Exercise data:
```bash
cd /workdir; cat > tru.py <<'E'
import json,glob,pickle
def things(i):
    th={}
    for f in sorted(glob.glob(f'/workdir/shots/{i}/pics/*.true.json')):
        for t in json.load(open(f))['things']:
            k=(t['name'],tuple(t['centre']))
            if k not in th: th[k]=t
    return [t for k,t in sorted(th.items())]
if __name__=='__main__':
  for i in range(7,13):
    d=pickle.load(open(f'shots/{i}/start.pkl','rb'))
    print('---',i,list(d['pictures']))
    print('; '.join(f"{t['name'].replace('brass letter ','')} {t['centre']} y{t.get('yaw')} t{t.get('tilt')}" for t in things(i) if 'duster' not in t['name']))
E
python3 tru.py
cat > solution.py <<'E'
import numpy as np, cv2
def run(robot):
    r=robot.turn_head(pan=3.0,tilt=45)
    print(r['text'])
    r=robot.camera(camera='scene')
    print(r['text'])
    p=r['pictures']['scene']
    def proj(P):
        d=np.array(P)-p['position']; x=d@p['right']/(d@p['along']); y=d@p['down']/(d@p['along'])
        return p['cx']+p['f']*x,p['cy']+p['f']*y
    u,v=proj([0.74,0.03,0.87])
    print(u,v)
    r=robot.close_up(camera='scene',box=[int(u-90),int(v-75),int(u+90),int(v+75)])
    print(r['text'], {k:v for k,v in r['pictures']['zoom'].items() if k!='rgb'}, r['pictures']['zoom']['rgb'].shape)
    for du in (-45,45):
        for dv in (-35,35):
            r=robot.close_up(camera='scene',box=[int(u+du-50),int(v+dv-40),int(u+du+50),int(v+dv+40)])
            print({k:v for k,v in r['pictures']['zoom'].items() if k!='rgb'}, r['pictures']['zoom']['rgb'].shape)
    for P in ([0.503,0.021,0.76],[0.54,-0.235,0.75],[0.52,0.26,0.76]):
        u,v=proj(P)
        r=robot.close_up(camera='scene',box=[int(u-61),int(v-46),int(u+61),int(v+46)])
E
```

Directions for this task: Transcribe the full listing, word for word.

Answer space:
```bash
cd /workdir; cat > tru.py <<'E'
import json,glob,pickle
def things(i):
    th={}
    for f in sorted(glob.glob(f'/workdir/shots/{i}/pics/*.true.json')):
        for t in json.load(open(f))['things']:
            k=(t['name'],tuple(t['centre']))
            if k not in th: th[k]=t
    return [t for k,t in sorted(th.items())]
if __name__=='__main__':
  for i in range(7,13):
    d=pickle.load(open(f'shots/{i}/start.pkl','rb'))
    print('---',i,list(d['pictures']))
    print('; '.join(f"{t['name'].replace('brass letter ','')} {t['centre']} y{t.get('yaw')} t{t.get('tilt')}" for t in things(i) if 'duster' not in t['name']))
E
python3 tru.py
cat > solution.py <<'E'
import numpy as np, cv2
def run(robot):
    r=robot.turn_head(pan=3.0,tilt=45)
    print(r['text'])
    r=robot.camera(camera='scene')
    print(r['text'])
    p=r['pictures']['scene']
    def proj(P):
        d=np.array(P)-p['position']; x=d@p['right']/(d@p['along']); y=d@p['down']/(d@p['along'])
        return p['cx']+p['f']*x,p['cy']+p['f']*y
    u,v=proj([0.74,0.03,0.87])
    print(u,v)
    r=robot.close_up(camera='scene',box=[int(u-90),int(v-75),int(u+90),int(v+75)])
    print(r['text'], {k:v for k,v in r['pictures']['zoom'].items() if k!='rgb'}, r['pictures']['zoom']['rgb'].shape)
    for du in (-45,45):
        for dv in (-35,35):
            r=robot.close_up(camera='scene',box=[int(u+du-50),int(v+dv-40),int(u+du+50),int(v+dv+40)])
            print({k:v for k,v in r['pictures']['zoom'].items() if k!='rgb'}, r['pictures']['zoom']['rgb'].shape)
    for P in ([0.503,0.021,0.76],[0.54,-0.235,0.75],[0.52,0.26,0.76]):
        u,v=proj(P)
        r=robot.close_up(camera='scene',box=[int(u-61),int(v-46),int(u+61),int(v+46)])
E
```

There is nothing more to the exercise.